И слышишь, Селина, я не помог ей, не протянул руки, не сделал шага, вернее, нет — сделал! Когда рубашка на ней загорелась, она собралась с силами и поползла, совсем голая, почерневшая, точно обожженный на огне цыпленок, к приоткрытому окну. Тогда я направил на нее шланг да и нацелился струей воды в грудь… Хлестанул прямо между ее висюльками и отшвырнул — а она барахтается, все четыре лапы кверху — к дальней стене мансарды; я прямо ликовал, я все говорил себе: «Повезло же тебе, бабка! Ведь это всего-навсего вода». А будь у меня в руках огнемет, я бы им устроил спектакль покрасивей. Не надо думать, будто человек в тот момент страдает. Потом — да, а в тот момент просто не успевает человек ничего почувствовать. Когда в сороковом меня ранило, я даже не увидел, как это случилось, — упал без сознания, только в голове мелькнуло: «Какой дурак швырнул сигарету мне в волосы…» Я прямо ликовал, Селина! И тут как раз кто-то мне крикнул: «Ты там не видишь бабушки? Внизу ее нет!» И я сказал — не вижу. Да вообще-то и вправду уже не видел ее. Стена чердака была обшита дранкой и уже рухнула внутрь, так что в мансарде только пламя клубилось и стоял дым. Один красный гном крутил чертов вальс с черной гномихой! А старуха — она поджаривалась, превращалась себе в уголь… В конце-то концов, это же здорово — умереть, как Жанна д'Арк. Мне так не повезет — я буду болтаться на веревке, высунув язык, или плыть вспученным трупом по течению…

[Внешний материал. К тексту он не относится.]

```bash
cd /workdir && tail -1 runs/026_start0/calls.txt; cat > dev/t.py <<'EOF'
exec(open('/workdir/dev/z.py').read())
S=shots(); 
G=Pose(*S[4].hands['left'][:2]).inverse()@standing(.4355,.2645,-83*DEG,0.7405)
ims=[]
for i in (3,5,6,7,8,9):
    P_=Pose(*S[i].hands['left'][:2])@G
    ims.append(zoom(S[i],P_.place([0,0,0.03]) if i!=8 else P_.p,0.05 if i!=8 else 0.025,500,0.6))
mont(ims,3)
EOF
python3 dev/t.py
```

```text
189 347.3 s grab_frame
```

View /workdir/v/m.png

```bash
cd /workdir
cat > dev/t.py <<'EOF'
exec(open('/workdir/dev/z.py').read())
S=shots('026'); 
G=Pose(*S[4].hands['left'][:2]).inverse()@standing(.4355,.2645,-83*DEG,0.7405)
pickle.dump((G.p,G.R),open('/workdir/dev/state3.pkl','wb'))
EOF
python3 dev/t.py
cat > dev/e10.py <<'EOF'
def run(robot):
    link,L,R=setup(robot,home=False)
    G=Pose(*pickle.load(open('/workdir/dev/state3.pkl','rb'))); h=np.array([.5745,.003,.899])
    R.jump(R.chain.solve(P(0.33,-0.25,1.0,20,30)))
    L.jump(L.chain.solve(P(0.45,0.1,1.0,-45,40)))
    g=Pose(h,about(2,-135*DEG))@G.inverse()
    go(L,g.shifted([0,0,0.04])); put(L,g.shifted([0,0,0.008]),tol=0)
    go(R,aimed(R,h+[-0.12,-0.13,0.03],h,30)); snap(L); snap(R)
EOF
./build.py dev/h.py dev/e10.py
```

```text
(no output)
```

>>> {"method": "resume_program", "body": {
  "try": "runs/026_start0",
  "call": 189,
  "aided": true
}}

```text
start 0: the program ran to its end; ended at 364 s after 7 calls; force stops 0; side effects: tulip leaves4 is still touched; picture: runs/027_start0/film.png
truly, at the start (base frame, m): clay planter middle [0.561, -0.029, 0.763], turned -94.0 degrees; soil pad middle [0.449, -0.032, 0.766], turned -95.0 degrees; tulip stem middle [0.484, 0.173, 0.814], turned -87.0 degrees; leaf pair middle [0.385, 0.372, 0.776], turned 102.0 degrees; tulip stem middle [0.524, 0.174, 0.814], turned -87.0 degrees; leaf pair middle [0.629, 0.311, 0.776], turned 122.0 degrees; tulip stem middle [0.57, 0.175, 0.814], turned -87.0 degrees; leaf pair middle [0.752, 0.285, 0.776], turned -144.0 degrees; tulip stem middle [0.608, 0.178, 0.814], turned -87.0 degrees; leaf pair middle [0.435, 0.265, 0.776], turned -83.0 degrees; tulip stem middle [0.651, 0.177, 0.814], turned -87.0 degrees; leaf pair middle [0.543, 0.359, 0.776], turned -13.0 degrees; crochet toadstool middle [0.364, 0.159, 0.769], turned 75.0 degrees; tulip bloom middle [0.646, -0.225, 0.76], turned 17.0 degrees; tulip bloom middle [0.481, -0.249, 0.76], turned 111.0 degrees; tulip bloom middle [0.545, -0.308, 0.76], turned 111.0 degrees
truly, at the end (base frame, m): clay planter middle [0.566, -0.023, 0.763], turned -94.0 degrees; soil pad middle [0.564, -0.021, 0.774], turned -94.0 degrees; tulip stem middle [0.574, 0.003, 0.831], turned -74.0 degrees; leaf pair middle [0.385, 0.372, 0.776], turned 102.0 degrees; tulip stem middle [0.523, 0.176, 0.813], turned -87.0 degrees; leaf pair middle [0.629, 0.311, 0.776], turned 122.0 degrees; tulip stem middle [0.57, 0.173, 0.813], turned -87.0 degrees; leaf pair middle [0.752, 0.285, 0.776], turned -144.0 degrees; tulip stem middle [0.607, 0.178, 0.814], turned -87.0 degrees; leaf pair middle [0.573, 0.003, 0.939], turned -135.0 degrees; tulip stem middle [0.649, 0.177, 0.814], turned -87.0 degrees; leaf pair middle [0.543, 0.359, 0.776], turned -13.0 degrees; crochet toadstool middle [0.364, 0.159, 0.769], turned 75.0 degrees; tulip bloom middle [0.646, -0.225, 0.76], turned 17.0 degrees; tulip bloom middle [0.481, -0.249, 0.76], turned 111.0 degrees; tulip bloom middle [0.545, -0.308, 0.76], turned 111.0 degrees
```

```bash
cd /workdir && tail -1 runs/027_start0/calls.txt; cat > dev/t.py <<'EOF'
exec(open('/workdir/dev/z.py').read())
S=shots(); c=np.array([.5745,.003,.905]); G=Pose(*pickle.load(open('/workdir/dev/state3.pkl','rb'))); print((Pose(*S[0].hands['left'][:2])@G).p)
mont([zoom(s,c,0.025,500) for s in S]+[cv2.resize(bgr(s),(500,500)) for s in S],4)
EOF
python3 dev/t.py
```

Он умолкает, тяжело дыша, с блуждающим взглядом, и тут замечает, что я отпрянула от него. Выражение его лица меняется, становится снова таким, как пять минут назад, на нем снова появляется отчаяние. Он хватается за голову.
— Ты видишь, Селина, как заговорю об этом, так уже и не могу с собой справиться. Сидит он у меня там, внутри, эта сволочь, никак не вылезает, только и выжидает, как бы сбить меня с толку. Ступай, ложись спать, ступай же!
И он снова отворачивается к стене. Чувствует ли он, что я подтыкаю под него одеяло, точно это малое дитя, и целую его в затылок, во впадину, углубленную ожогами, где белесые шрамы скрещиваются с закраинами, испещренными лиловатыми утолщениями? Ну что ж, мы услышали признание — эта исповедь не столько обвиняет его, сколько оправдывает. Значит, не будет несправедливостью, если он избежит кары, — заслуживает ее не он, а то, по чьей милости творится эта великая несправедливость, которая, не ограничиваясь этой жертвой, собирает все новые жертвы. А кстати — кто говорит о справедливости? Разве есть необходимость подтверждать свою нежность?
Дверь на чердак заперта, и ключ у меня в кармане: отец туда уже не зайдет. Спрячем и спички. Но нужно ли прятать еще и сечку, и длинный нож, и вертел, и шила, и ножницы, и невинные отвертки?.. Руки у меня опускаются. Тому, кто хочет распроститься с жизнью, нужно совсем немного металла — достаточно одного гвоздя. Значит, спрячем только ружье, в котором есть что-то уж слишком провоцирующее.
Но в тот момент, когда я засовываю его под кровать, ствол царапает по полу, и тотчас зажигается ночник. Мать приподнимает голову с подушки и ошалело смотрит на оружие, качая головой, — она сняла повязку и просто надела платок, сцепив уголки под подбородком. Затем вдруг она все понимает, и невыразимая радость выдавливает из нее улыбку.
— Ты считаешь, что он уже до этого дошел? — говорит она.
XXXII
Это конец. Трудно сказать — какой, но конец. В привычный час, отмеченный звоном будильника, по-привычному одевшись — медленно, размеренно, машинально, он вышел из спальни и наспех проглотил поданный дочерью кофе с молоком. В нем не заметно ничего особенного — такой же печальный и ушедший в себя, как вчера.